Top Democrats on the U.S. House Financial Services Committee asked the chairman of the U.S. Securities and Exchange Commission to explain at a Wednesday hearing what happened to the agency’s enforcement rights against Tron Foundation founder Justin Sun and whether his relationship with President Donald Trump had an impact.
Representative Maxine Waters emphasized that U.S. securities regulators dropped nearly all previous cryptocurrency enforcement cases last year after Trump entered the White House and changed the agency’s leadership. She highlighted the case against Sun, in which the agency investigated Sun and his company for a wide range of allegations, including that they improperly inflated the price of the token (TRX).
SEC Chairman Paul Atkins told the committee he could not discuss individual cases but said he was open to further conversations in confidential briefings “as long as the rules allow me to do so.”
Sun was formally accused by the SEC in 2023 of trying to artificially inflate TRX’s trading volume through a so-called “wash trading” scheme. He allegedly had his employees “conduct more than 600,000 TRX wash trades between two crypto-asset trading platform accounts he controlled.” But the agency suspended the case in court a year ago “while they consider potential solutions.” No resolution has been announced yet.
“Well, while you’re exploring potential solutions, Mr. Sun has been busy courting the Trump circle,” Waters told Atkins, referring to Mr. Sun’s relationship with the Trump family’s World Liberty Financial Corporation.

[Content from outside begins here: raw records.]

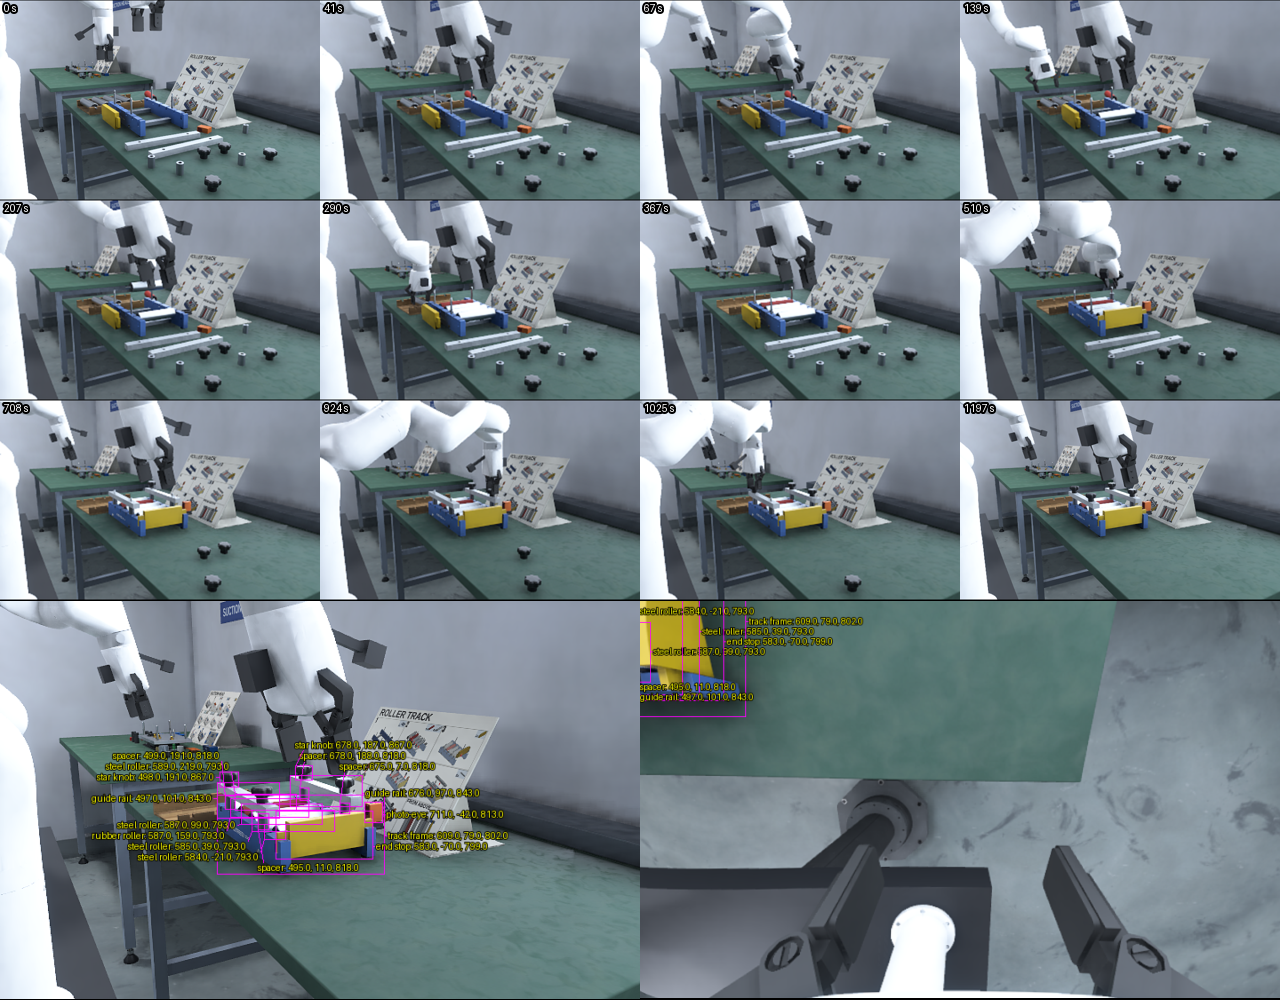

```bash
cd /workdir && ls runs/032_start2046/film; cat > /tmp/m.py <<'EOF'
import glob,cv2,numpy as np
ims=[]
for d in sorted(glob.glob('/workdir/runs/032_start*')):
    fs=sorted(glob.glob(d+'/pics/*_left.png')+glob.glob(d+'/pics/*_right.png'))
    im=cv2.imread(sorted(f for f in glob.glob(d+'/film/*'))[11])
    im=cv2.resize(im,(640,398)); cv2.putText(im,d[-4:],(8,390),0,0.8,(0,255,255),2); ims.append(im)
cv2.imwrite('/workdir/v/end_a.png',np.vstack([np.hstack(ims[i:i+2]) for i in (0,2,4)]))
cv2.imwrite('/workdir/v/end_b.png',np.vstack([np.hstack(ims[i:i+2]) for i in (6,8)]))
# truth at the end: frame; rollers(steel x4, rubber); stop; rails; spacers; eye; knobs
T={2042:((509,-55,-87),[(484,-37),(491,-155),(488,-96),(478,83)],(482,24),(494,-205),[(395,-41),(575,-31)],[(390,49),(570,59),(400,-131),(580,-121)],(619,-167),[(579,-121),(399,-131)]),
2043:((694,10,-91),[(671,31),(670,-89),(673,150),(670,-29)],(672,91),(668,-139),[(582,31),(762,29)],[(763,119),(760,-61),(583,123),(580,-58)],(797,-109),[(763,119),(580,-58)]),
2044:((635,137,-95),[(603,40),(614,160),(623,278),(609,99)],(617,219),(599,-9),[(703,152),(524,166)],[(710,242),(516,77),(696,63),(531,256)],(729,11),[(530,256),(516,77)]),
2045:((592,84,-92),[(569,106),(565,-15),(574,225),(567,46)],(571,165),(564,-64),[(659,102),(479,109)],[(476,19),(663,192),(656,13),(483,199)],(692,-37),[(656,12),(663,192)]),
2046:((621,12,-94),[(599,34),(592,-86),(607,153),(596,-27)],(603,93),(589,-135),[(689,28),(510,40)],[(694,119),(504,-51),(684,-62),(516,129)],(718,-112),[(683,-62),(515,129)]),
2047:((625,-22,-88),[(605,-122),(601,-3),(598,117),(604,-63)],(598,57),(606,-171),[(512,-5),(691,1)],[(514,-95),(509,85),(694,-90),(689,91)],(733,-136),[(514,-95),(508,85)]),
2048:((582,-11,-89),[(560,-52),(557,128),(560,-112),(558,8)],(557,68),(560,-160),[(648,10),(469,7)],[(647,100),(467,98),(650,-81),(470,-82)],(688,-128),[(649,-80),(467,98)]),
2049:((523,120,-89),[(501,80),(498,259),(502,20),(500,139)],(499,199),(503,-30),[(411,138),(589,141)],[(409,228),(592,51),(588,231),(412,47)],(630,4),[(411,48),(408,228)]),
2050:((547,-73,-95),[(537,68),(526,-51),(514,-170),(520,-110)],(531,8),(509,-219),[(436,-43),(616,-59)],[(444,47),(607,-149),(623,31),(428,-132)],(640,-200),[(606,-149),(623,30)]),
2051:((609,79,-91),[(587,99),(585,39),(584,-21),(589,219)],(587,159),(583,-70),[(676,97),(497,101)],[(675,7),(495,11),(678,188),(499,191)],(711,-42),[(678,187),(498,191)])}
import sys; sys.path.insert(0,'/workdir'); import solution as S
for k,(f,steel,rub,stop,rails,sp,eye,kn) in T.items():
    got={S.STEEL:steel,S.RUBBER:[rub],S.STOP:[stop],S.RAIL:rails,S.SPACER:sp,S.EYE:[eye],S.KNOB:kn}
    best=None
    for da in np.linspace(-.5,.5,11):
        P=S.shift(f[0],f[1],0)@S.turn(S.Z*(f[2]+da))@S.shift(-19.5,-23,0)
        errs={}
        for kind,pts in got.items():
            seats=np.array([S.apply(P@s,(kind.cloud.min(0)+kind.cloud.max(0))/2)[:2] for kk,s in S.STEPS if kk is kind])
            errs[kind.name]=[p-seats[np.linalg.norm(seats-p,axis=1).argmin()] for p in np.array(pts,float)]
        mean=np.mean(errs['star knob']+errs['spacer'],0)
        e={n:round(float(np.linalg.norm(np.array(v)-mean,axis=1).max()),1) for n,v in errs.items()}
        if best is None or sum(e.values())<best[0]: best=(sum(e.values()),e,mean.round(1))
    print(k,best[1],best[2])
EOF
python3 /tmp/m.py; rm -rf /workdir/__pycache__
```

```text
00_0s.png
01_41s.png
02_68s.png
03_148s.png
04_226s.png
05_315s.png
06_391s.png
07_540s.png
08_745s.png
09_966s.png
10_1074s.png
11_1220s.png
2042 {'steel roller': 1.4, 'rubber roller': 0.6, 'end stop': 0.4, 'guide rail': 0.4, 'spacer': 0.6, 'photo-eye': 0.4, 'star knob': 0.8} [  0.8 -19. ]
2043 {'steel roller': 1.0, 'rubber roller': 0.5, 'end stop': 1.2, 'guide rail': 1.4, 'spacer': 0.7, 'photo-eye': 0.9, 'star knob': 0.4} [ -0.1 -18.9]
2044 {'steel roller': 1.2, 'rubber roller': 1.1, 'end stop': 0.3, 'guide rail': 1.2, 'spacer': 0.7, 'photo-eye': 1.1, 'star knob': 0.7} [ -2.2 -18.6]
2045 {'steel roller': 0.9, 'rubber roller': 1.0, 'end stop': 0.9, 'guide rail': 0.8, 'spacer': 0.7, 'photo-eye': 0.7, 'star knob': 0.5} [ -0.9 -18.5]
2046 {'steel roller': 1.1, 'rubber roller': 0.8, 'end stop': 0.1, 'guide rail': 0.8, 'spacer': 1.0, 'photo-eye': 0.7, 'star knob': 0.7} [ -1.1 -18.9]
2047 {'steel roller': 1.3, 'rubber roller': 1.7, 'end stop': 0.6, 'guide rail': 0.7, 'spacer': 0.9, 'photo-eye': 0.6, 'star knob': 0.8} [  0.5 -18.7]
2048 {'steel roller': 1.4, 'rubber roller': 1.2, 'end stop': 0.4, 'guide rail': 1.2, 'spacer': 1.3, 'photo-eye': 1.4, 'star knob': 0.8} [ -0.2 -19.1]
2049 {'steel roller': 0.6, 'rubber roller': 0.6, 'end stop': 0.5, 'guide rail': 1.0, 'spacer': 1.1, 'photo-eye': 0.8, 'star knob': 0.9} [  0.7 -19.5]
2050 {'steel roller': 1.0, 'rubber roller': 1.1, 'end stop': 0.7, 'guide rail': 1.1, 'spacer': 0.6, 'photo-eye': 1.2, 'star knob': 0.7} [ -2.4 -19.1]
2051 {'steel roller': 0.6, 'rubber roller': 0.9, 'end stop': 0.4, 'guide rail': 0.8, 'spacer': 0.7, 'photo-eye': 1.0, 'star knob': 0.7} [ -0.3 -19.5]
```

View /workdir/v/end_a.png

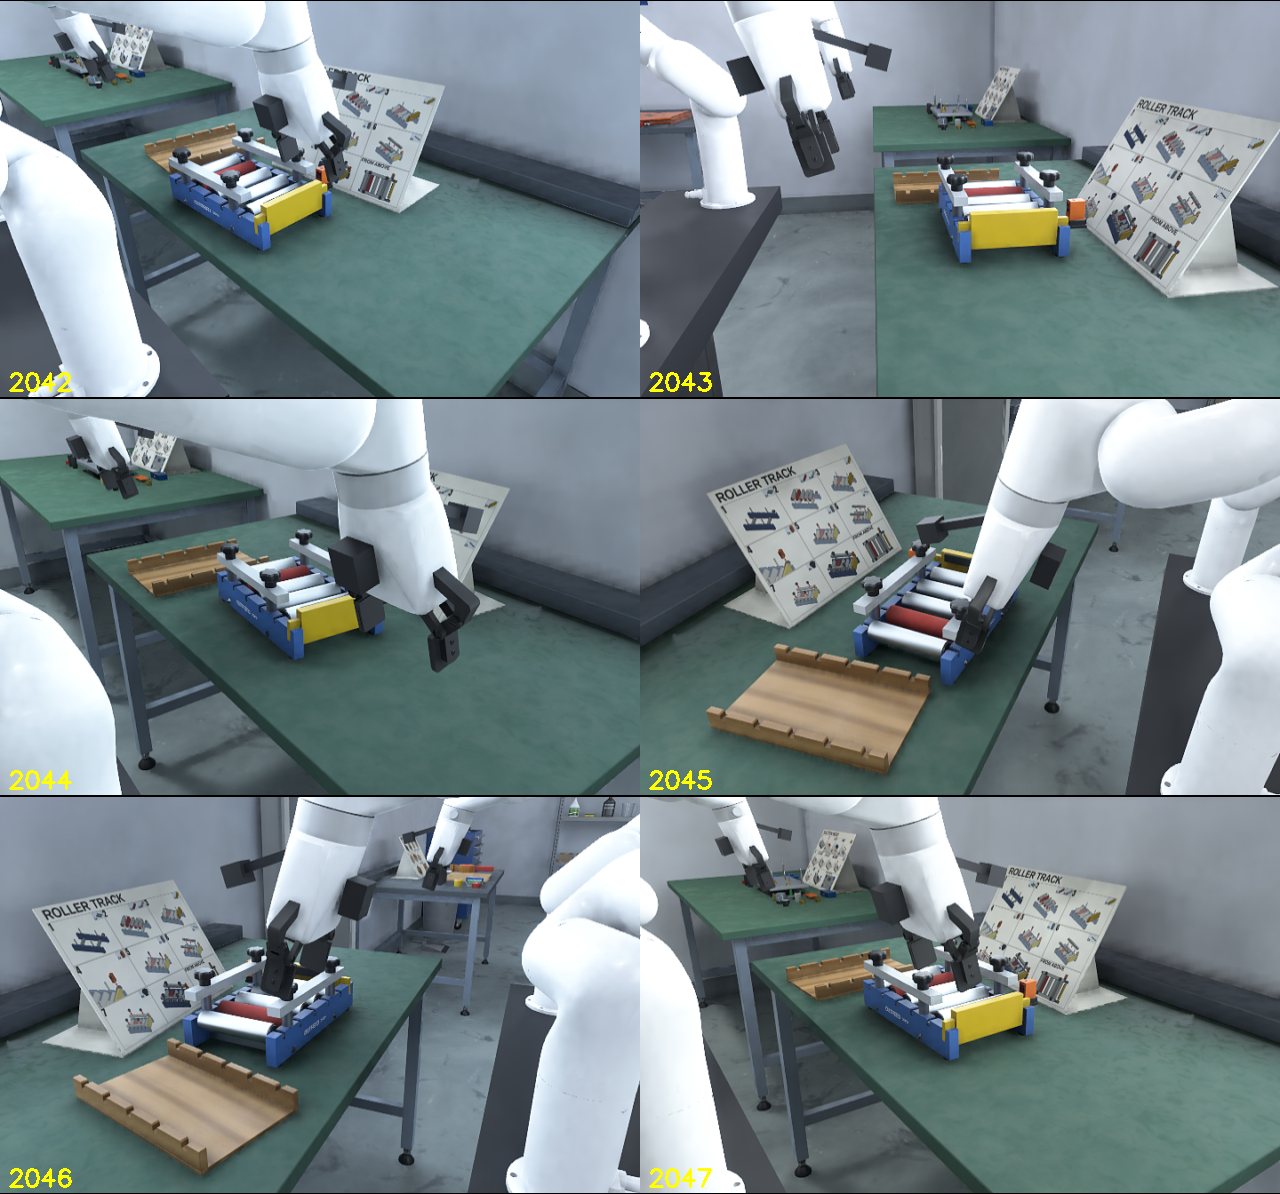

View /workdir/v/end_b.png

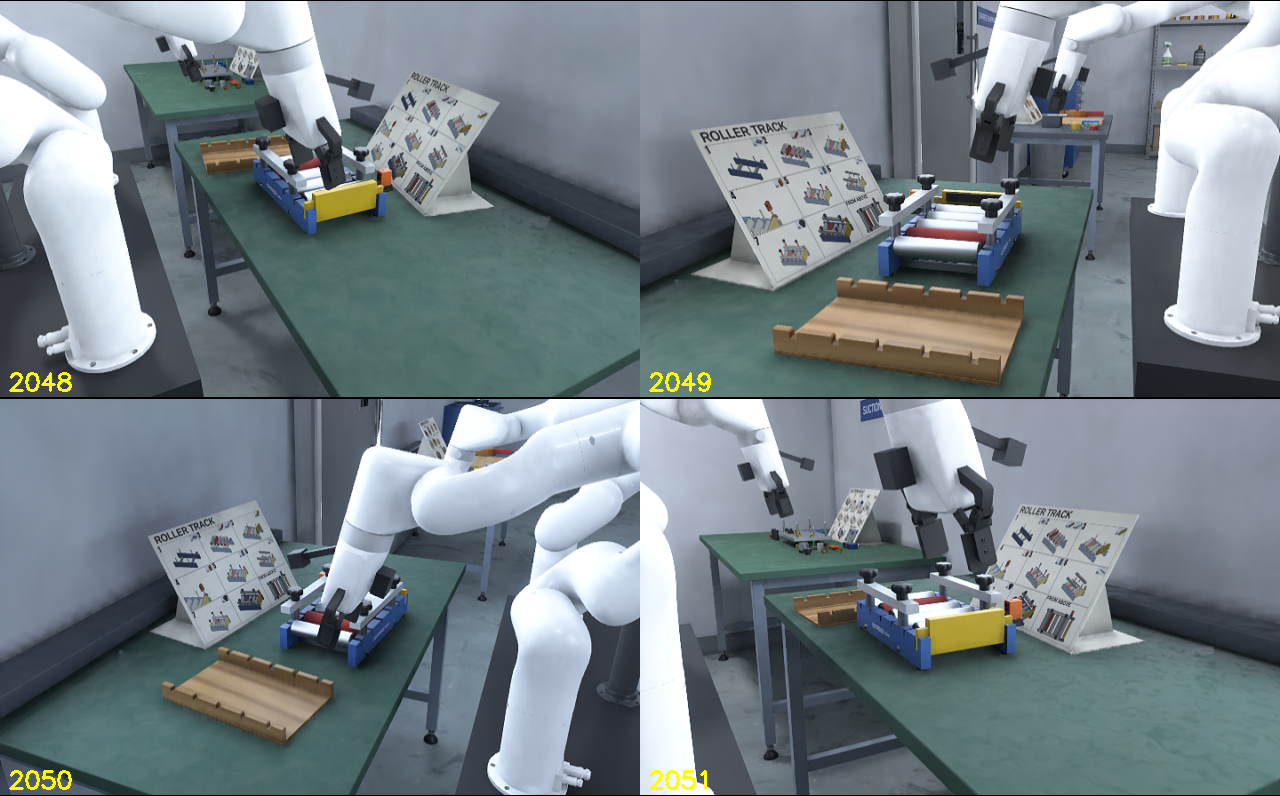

Waters also pointed to a recent development in which Sun’s ex-girlfriend allegedly publicly suggested that she had evidence of TRX manipulation.
Spokespersons for Tron and Sun did not immediately respond to requests for comment on the exchanges during Wednesday’s hearing.
“Chairman Atkins, you have said that under your leadership, the SEC will focus on true fraud,” she said. “Do your statements extend to fraud in the crypto market?”
“As long as securities are involved,” Atkins replied.
His agency dropped high-profile enforcement matters against Binance, Ripple, Coinbase, Kraken, Robinhood and several other companies last year, with its new management criticizing the agency’s “enforcement regulatory” approach to cryptocurrencies under its previous leadership.
Asked by another Democratic lawmaker whether his agency had ever protected investors at the expense of Trump businesses, Atkins responded: “As to what the Trump family has done, I can’t comment.”
While Democrats are focused on the SEC reversing its previous cryptocurrency enforcement efforts, Republicans on the committee are focused on Atkins’ promise that he will work with the Commodity Futures Trading Commission to provide cryptocurrency industry regulations to clarify how these companies operate in the United States.
Atkins said the agencies are developing “rules that are consistent with the Clarification Act that you passed in the House and hopefully your work with the Senate will come to fruition. So, you know, we’re going to move forward with that and basically it will help determine where the jurisdiction of both agencies is.”
As the SEC and CFTC work together under its “Crypto Project” label, the CFTC has also recently begun embracing the new U.S. stablecoin approach, amending its previous so-called “no action” letter that now clarifies that national trust banks can issue payment stablecoins, expanding the list of eligible tokenized collateral to include tokens issued by such banks.
Also on Wednesday, the National Credit Union Administration, the U.S. credit union regulator, proposed a rule governing how companies can apply to become stablecoin issuers. This is the first step in implementing last year’s Stablecoin Guidance and Establishing a National Innovation in the United States (GENIUS) Act and the first major legislative victory for the crypto industry.
Meanwhile, the cryptocurrency industry is watching the policy race between Atkins’ SEC and Senate lawmakers working on the Clarification Act to regulate the U.S. cryptocurrency market. With recent setbacks slowing progress in the Senate, Atkins’ agency is likely to take the lead on digital asset rules.